Bawming the Thorn - On old Midsummer Day a thorn
tree in the village of Appleton Thorn (Cheshire) is decorated with
garlands, posies, ribbons and flags and is then danced round by the
villagers. This custom is similar to the Oak Apple day event at
Aston-on-Clun (Shropshire) where a large Black Poplar is hung with
flags fixed to long poles. Both customs are said to have their roots in
ancient tree worship.
August
Rush bearing - The Saddleworth rush cart is taken out on the third weekend of August in Oldham (Lancashire).
Burning
of Bartle - Each Saturday nearest to Saint Bartholomew’s Day, August
24th a larger than life sized effigy is paraded around the village of
West Witton (Yorkshire) before being taken and burnt on a bonfire.
September
Horn Dance - The Abbots Bromley horn dancers turn out on the Monday following the first Sunday after September 4th.
November
Souling
- Children in some parts of Cheshire and north Shropshire still, on All
Souls’ Day, November 2nd, go round souling. This is another of the
begging customs we have already met with in the case of Shroving.

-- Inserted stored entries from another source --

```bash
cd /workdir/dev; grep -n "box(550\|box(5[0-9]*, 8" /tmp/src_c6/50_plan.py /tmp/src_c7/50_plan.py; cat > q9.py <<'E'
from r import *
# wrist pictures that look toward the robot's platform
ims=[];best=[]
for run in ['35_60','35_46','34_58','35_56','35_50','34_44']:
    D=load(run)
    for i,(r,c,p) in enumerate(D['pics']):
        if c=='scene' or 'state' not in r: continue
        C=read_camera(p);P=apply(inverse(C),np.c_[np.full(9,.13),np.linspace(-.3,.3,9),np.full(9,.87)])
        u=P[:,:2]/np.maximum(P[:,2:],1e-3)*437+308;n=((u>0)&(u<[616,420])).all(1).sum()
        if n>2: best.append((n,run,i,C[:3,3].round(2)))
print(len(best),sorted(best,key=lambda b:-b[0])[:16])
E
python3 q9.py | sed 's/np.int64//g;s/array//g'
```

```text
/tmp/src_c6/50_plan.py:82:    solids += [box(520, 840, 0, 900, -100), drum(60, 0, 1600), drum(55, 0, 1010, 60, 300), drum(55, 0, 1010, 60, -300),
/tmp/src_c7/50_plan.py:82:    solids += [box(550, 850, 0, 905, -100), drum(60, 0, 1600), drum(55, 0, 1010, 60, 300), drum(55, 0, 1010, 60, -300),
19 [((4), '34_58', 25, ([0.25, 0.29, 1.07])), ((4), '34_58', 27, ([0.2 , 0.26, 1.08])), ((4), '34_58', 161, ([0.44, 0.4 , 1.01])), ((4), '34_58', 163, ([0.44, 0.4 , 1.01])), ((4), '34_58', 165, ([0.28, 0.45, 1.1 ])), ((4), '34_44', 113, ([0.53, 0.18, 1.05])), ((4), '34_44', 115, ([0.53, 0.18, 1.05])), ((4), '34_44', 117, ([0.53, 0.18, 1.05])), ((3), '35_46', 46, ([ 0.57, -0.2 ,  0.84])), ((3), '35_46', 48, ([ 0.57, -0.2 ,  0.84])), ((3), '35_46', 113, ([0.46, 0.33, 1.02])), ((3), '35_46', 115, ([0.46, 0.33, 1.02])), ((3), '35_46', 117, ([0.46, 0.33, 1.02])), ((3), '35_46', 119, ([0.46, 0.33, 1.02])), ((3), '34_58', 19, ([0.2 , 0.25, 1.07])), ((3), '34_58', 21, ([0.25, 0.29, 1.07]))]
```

Originally soul cakes, put out for the souls of the dead, who were
believed to return on this night, were collected as it was widely
believed that the giving of these cakes in charity would somehow
benefit the departed. Souling plays like the one still performed at
Antrobus (Cheshire) seem to be another instance of importing a mummers'
play to make the evening's collection more profitable.
Bonfire
Night - On November 5th the sky is lit up across the country by the
glow from bonfires and the explosion of fireworks. Perhaps the most
impressive of the many community organised events is (Sussex) the
procession and bonfire display at Lewes. An equally spectacular event
takes place at Ottery Saint Mary (Devon) where the men of the village,
swathed in damp sacking, run through the streets carrying blazing
barrels of tar on their shoulders. When the heat becomes too much the
barrel is passed on to another runner and so on until the huge communal
bonfire is reached. Although these ceremonies are kept up in the name
of an early political terrorist, whose effigy is still burnt, Guy
Fawkes, many people believe that the lighting of fires at this time of
year is a survival of a pagan custom. The collecting of 'pennies' for
the guy seems to have taken the place of the other begging practises.
Turning
the Devil's Boulder - The villagers of Shebbear (Devon) believe that a
large boulder outside the church must be turned over once a year on
November 5th. to the accompaniment of discordant clanging from the
church bells, otherwise terrible misfortune would befall the community.
December
Mumming - Traditional performances of
mumming plays can be seen at Bampton on Christmas Eve and Headington on
Boxing Day (Oxfordshire). The ‘paper boys' from Marshfield also perform
on Boxing Day.
Sword dancing - Christmas is the traditional
time for performances of sword dancing. The teams from Handsworth and
Grenoside (Yorkshire) are out on Boxing Day.
Tar Barrel
procession - On the last night of the year the men of Allendale troop
round the streets carrying blazing half barrels on the end of long
poles. It is often said that this is a survival of an ancient Celtic
fire festival but it has been shown to date from the last century.